半晌,叹了口气,无奈道:“你与那姜氏女走到这步境地,已是有缘无分。当初太皇太后指婚,我本就不甚赞同。若非老太君一时执念,欲借联姻为侯府添些朝中依傍,你与她,原不会有那一纸婚书。”
灯烛将沈纵的半边脸映得清晰,皱纹如沟壑遍布,另半边脸陷在阴影里,晦暗难明。
“这婚,未成,也是好事。”沈纵的声音压得极低,似恐隔帐有耳,“姜阮是太皇太后认下的孙女,此婚若成,在陛下与朝臣眼中,我定远侯府便是太皇太后的人,我麾下定远军,便是世家权柄的延伸。你莫看如今陛下对太皇太后恭顺孝谨,祖孙和睦……”
他顿了顿,喉头滚动:“天家权柄之争,那层窗纸,迟早要破。前太子庸懦,易掌,可他有个不知足的母妃。太皇太后见难以驾驭,便早早送那对母子上了黄泉路。先帝诸子,唯当今圣上自幼流放陇西,在朝中无根基、无依傍。太皇太后当初选他,只怕以为是择了个只知征战的武夫。

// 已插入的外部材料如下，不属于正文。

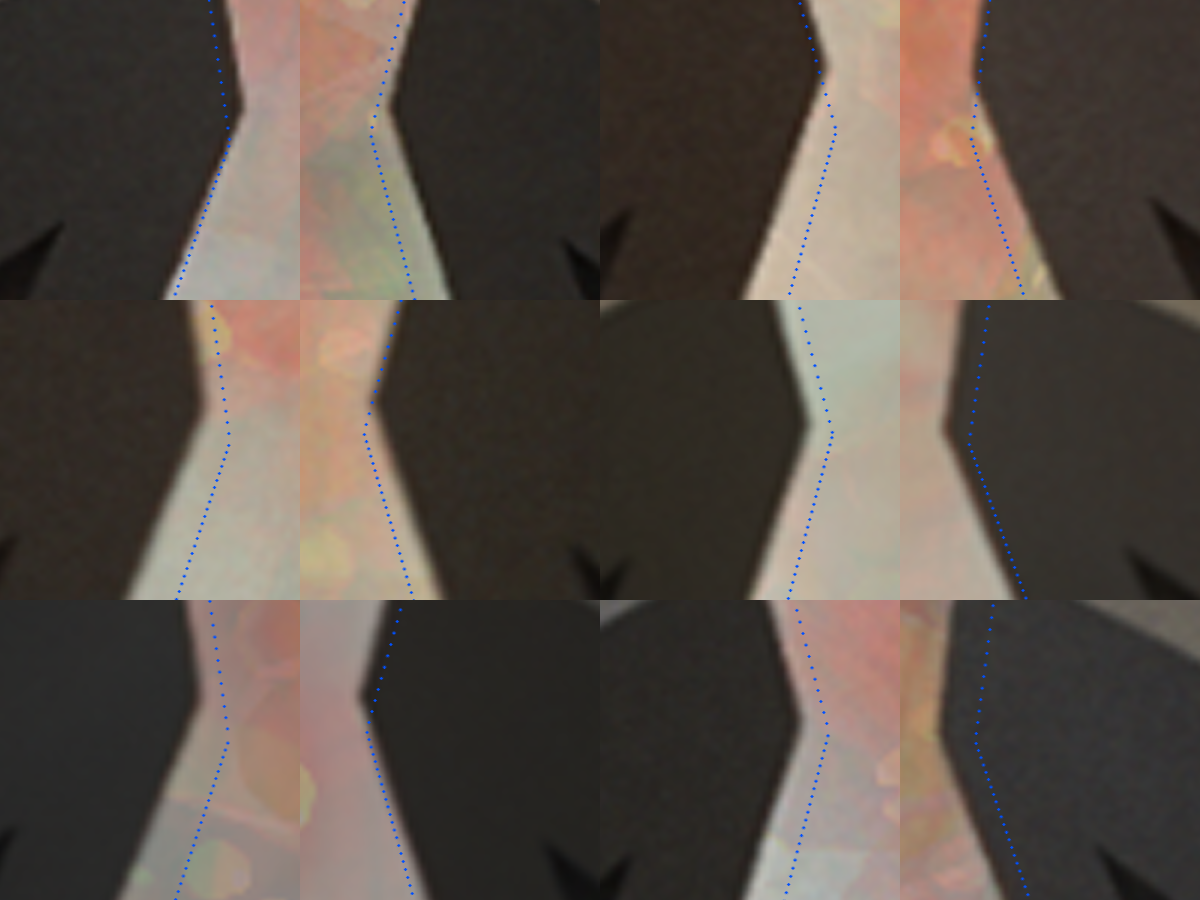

却没料到这个在外放养十几年的孩子才是真正的硬骨头。这些年,明里暗里,陛下已将太皇太后安插朝中的羽翼,剪除殆尽。更是经营起自己的根基,又在陇西手握重兵。太皇太后急着结定远侯府这门亲,无非是眼看掌控不住陛下,欲留一招后手。若是真到了那天……兵戈相向……你我父子,便是她手中最利、也最易折的刀。”
他长长吐出一口气,走到沈奕安身旁,抬手,重重拍了拍儿子的背。
“我的好儿子,你是个好将领,但你不能只会打仗。”
沈纵的语气混着疲惫、告诫和以言喻的期许,“父亲,已经老了……你才是侯府未来的天……”
言罢,他从怀中取出一方素净的帕子,塞进沈奕安血迹未干的手中。
帐外,一双不久前温婉含笑的眼里透着毒蛇般阴冷的恨意。